Though the photos were taken during 2015 and 2016, they’re not sequenced chronologically. Sequences appear to have something to do with the flow of time through the day, also color, and to some extent by the flow of visible emotions on the people captured by his camera. In any event, it works. The book is a pleasure to move through, and only gets richer the longer you spend with it.

And the title: perfect. If you go to the Google images page for Transmitter Park, you see clumps of people on greensward, the city and river distant in the background.
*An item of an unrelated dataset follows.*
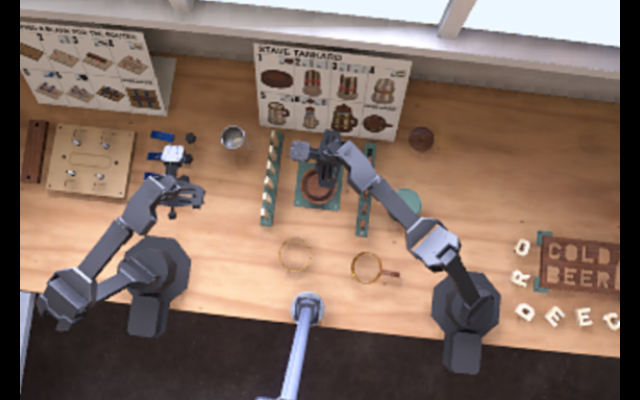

Typically descriptive photos. (Not even PhotoPlus quality.) Look at them … then take in what the book Transmitter has accomplished. It’s not easy shooting parks, with people doing park things in them. Diane Arbus could find some curious souls in Central Park, and Garry Winogrand made a whole book out of taking his kids to the zoo there and in the Bronx, but for most people there’s too much space, too much green, too much everyday whateverness.

But Transmitter Park is special. Spiegelman knows it, and, better, he captures it. It may not be a Navajo burying ground or a spot from which the earth radiates spiritual energy, but it is the home of New York City’s first public radio station transmitter, a force that beamed voices and music over the great city and began to knit it together in a new way. Radio, like TV and the internet after it, was a new forum in history and thus a force for the expression of human possibility and complexity and drama and love.

Bravo to the city for sanctioning this special park and celebrating its place in our history. And bravo to Matthew Spiegelman for understanding how the ghost of those radio transmitters radiates its own special force, from which all the people in his powerful book express their own human complexity, possibility, drama, and love.